Another core product is the PD-1 cancer drug Tislelizumab, with global sales reaching 5.297 billion yuan in 2025, an increase of 18.6%. Tislelizumab has been approved in over 50 markets worldwide. It is expected to submit an additional indication application in the first half of 2026 in the U.S. and China for combined use with Zyneda (Zanidatamab) for first-line treatment of HER2-positive gastric and esophageal adenocarcinoma patients. It is also anticipated to receive regulatory approval in Japan for first-line treatment of gastric cancer in adults in the second half of 2026.

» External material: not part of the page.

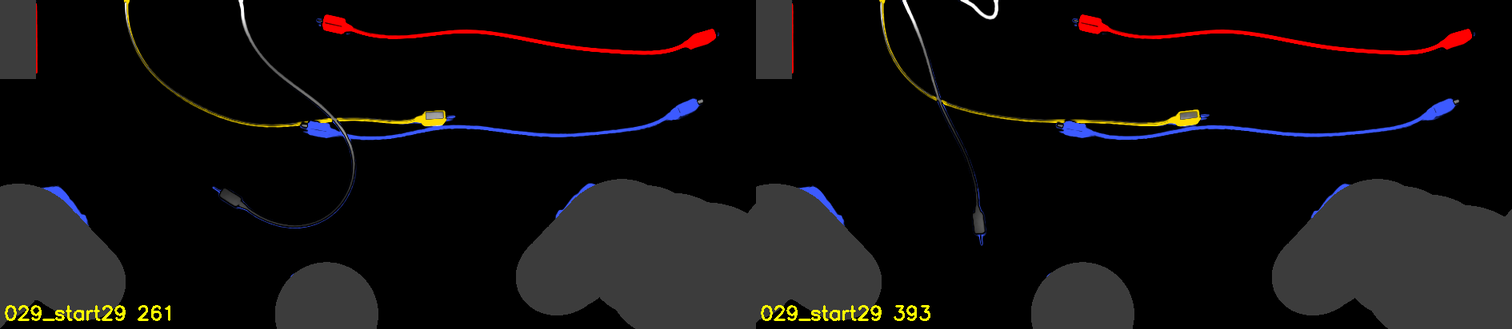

Beyond these two products, BeiGene has other products nearing commercialization. In hematologic tumors, the BCL2 inhibitor Sotoroclax has received its first global marketing authorization approval in China. Additionally, Sotoroclax has been granted priority review status by the U.S. FDA and has submitted a marketing authorization application in the EU. BeiGene has also completed enrollment of the first patient in a Phase 3 trial comparing Sotoroclax combined with Zepzelca as a fixed-duration regimen versus Acalabrutinib combined with Venetoclax for treatment of newly diagnosed CLL in adults.
Alongside the 2025 performance report, BeiGene also announced its 2026 operational forecast, estimating that under Chinese accounting standards, revenue will range between 43.6 billion and 45 billion yuan, with a high gross profit margin of around 80%. R&D, sales, and administrative expenses are expected to total between 33.3 billion and 34.8 billion yuan.
As of the close on February 26, BeiGene’s A-shares traded at 263.44 yuan per share, down 5.65%, with a market capitalization of 405.88 billion yuan; H-shares fell 9.16% to HKD 194.4 per share, with a market cap of HKD 299.57 billion; U.S. stocks closed at $352.23 per share on the 25th, down 4.54%, with a market value of $35.223 billion.